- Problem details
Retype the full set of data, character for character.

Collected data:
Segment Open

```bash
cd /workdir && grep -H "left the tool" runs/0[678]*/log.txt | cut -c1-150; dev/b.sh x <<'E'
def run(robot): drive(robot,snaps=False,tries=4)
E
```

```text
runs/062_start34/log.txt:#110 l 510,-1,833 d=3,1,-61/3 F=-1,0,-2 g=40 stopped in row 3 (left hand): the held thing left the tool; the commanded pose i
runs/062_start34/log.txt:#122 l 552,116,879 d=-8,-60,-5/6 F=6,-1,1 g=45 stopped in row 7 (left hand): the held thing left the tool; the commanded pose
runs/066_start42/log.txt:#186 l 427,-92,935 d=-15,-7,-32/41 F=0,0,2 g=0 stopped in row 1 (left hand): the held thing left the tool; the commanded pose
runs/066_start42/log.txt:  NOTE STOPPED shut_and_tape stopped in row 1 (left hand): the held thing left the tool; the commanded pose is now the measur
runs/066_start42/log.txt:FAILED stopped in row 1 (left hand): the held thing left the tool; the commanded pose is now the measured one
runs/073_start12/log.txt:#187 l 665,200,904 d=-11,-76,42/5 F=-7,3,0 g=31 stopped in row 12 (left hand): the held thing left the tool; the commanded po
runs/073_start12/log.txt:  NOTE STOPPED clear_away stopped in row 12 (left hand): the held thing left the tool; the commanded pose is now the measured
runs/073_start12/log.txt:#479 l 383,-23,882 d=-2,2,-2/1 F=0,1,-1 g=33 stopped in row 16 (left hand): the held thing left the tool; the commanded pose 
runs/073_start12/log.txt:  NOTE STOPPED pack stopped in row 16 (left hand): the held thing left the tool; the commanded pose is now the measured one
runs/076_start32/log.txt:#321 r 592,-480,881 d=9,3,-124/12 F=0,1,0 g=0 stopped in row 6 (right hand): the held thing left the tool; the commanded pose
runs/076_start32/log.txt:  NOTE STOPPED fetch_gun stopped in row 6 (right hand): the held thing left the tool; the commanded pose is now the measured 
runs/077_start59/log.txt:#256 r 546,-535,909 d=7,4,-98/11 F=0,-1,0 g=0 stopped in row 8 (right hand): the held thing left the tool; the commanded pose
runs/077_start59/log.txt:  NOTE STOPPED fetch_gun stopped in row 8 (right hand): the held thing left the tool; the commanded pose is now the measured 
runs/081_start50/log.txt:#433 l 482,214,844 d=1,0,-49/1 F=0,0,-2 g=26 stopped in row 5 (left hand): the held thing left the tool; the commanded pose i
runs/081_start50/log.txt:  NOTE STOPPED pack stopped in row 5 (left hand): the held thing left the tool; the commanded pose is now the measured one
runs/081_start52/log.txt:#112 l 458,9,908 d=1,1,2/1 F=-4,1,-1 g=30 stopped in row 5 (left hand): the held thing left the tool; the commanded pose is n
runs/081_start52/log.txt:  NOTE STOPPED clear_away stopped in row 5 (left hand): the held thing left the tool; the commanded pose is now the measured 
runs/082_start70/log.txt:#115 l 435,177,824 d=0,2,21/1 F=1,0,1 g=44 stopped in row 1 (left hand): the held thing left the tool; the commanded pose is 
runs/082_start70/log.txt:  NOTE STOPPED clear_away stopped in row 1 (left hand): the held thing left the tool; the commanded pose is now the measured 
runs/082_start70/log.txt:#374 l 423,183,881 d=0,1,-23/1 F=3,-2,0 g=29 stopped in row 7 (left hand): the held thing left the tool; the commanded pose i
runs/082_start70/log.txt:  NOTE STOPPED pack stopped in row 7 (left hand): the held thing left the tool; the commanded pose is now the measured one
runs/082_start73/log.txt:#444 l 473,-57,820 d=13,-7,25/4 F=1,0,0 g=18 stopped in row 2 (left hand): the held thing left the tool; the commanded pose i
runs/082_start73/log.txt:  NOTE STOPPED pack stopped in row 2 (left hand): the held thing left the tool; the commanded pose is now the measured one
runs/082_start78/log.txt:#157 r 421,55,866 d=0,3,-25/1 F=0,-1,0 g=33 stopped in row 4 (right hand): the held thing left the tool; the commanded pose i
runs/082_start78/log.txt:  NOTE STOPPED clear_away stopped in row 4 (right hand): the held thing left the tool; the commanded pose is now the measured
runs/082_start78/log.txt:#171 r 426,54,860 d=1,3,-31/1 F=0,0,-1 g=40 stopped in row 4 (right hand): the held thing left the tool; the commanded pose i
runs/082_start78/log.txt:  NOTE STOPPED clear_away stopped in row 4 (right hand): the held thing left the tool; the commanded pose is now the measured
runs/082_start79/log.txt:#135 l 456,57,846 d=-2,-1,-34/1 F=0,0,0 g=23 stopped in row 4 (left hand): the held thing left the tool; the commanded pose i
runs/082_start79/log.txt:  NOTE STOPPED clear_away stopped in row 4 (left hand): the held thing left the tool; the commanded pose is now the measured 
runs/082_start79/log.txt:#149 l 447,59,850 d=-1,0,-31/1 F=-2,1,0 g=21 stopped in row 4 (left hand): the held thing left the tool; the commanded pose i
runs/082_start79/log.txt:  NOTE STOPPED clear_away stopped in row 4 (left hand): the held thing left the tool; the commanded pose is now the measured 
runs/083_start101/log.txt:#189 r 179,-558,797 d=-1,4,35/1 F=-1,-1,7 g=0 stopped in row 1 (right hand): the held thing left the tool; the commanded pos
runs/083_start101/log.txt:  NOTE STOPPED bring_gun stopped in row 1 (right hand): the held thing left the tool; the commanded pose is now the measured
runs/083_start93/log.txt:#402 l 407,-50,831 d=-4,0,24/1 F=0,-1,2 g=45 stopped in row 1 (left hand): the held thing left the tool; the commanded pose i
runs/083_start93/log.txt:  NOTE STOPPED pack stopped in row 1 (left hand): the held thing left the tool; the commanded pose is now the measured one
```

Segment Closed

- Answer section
```bash
cd /workdir && grep -H "left the tool" runs/0[678]*/log.txt | cut -c1-150; dev/b.sh x <<'E'
def run(robot): drive(robot,snaps=False,tries=4)
E
```

```text
runs/062_start34/log.txt:#110 l 510,-1,833 d=3,1,-61/3 F=-1,0,-2 g=40 stopped in row 3 (left hand): the held thing left the tool; the commanded pose i
runs/062_start34/log.txt:#122 l 552,116,879 d=-8,-60,-5/6 F=6,-1,1 g=45 stopped in row 7 (left hand): the held thing left the tool; the commanded pose
runs/066_start42/log.txt:#186 l 427,-92,935 d=-15,-7,-32/41 F=0,0,2 g=0 stopped in row 1 (left hand): the held thing left the tool; the commanded pose
runs/066_start42/log.txt:  NOTE STOPPED shut_and_tape stopped in row 1 (left hand): the held thing left the tool; the commanded pose is now the measur
runs/066_start42/log.txt:FAILED stopped in row 1 (left hand): the held thing left the tool; the commanded pose is now the measured one
runs/073_start12/log.txt:#187 l 665,200,904 d=-11,-76,42/5 F=-7,3,0 g=31 stopped in row 12 (left hand): the held thing left the tool; the commanded po
runs/073_start12/log.txt:  NOTE STOPPED clear_away stopped in row 12 (left hand): the held thing left the tool; the commanded pose is now the measured
runs/073_start12/log.txt:#479 l 383,-23,882 d=-2,2,-2/1 F=0,1,-1 g=33 stopped in row 16 (left hand): the held thing left the tool; the commanded pose 
runs/073_start12/log.txt:  NOTE STOPPED pack stopped in row 16 (left hand): the held thing left the tool; the commanded pose is now the measured one
runs/076_start32/log.txt:#321 r 592,-480,881 d=9,3,-124/12 F=0,1,0 g=0 stopped in row 6 (right hand): the held thing left the tool; the commanded pose
runs/076_start32/log.txt:  NOTE STOPPED fetch_gun stopped in row 6 (right hand): the held thing left the tool; the commanded pose is now the measured 
runs/077_start59/log.txt:#256 r 546,-535,909 d=7,4,-98/11 F=0,-1,0 g=0 stopped in row 8 (right hand): the held thing left the tool; the commanded pose
runs/077_start59/log.txt:  NOTE STOPPED fetch_gun stopped in row 8 (right hand): the held thing left the tool; the commanded pose is now the measured 
runs/081_start50/log.txt:#433 l 482,214,844 d=1,0,-49/1 F=0,0,-2 g=26 stopped in row 5 (left hand): the held thing left the tool; the commanded pose i
runs/081_start50/log.txt:  NOTE STOPPED pack stopped in row 5 (left hand): the held thing left the tool; the commanded pose is now the measured one
runs/081_start52/log.txt:#112 l 458,9,908 d=1,1,2/1 F=-4,1,-1 g=30 stopped in row 5 (left hand): the held thing left the tool; the commanded pose is n
runs/081_start52/log.txt:  NOTE STOPPED clear_away stopped in row 5 (left hand): the held thing left the tool; the commanded pose is now the measured 
runs/082_start70/log.txt:#115 l 435,177,824 d=0,2,21/1 F=1,0,1 g=44 stopped in row 1 (left hand): the held thing left the tool; the commanded pose is 
runs/082_start70/log.txt:  NOTE STOPPED clear_away stopped in row 1 (left hand): the held thing left the tool; the commanded pose is now the measured 
runs/082_start70/log.txt:#374 l 423,183,881 d=0,1,-23/1 F=3,-2,0 g=29 stopped in row 7 (left hand): the held thing left the tool; the commanded pose i
runs/082_start70/log.txt:  NOTE STOPPED pack stopped in row 7 (left hand): the held thing left the tool; the commanded pose is now the measured one
runs/082_start73/log.txt:#444 l 473,-57,820 d=13,-7,25/4 F=1,0,0 g=18 stopped in row 2 (left hand): the held thing left the tool; the commanded pose i
runs/082_start73/log.txt:  NOTE STOPPED pack stopped in row 2 (left hand): the held thing left the tool; the commanded pose is now the measured one
runs/082_start78/log.txt:#157 r 421,55,866 d=0,3,-25/1 F=0,-1,0 g=33 stopped in row 4 (right hand): the held thing left the tool; the commanded pose i
runs/082_start78/log.txt:  NOTE STOPPED clear_away stopped in row 4 (right hand): the held thing left the tool; the commanded pose is now the measured
runs/082_start78/log.txt:#171 r 426,54,860 d=1,3,-31/1 F=0,0,-1 g=40 stopped in row 4 (right hand): the held thing left the tool; the commanded pose i
runs/082_start78/log.txt:  NOTE STOPPED clear_away stopped in row 4 (right hand): the held thing left the tool; the commanded pose is now the measured
runs/082_start79/log.txt:#135 l 456,57,846 d=-2,-1,-34/1 F=0,0,0 g=23 stopped in row 4 (left hand): the held thing left the tool; the commanded pose i
runs/082_start79/log.txt:  NOTE STOPPED clear_away stopped in row 4 (left hand): the held thing left the tool; the commanded pose is now the measured 
runs/082_start79/log.txt:#149 l 447,59,850 d=-1,0,-31/1 F=-2,1,0 g=21 stopped in row 4 (left hand): the held thing left the tool; the commanded pose i
runs/082_start79/log.txt:  NOTE STOPPED clear_away stopped in row 4 (left hand): the held thing left the tool; the commanded pose is now the measured 
runs/083_start101/log.txt:#189 r 179,-558,797 d=-1,4,35/1 F=-1,-1,7 g=0 stopped in row 1 (right hand): the held thing left the tool; the commanded pos
runs/083_start101/log.txt:  NOTE STOPPED bring_gun stopped in row 1 (right hand): the held thing left the tool; the commanded pose is now the measured
runs/083_start93/log.txt:#402 l 407,-50,831 d=-4,0,24/1 F=0,-1,2 g=45 stopped in row 1 (left hand): the held thing left the tool; the commanded pose i
runs/083_start93/log.txt:  NOTE STOPPED pack stopped in row 1 (left hand): the held thing left the tool; the commanded pose is now the measured one
```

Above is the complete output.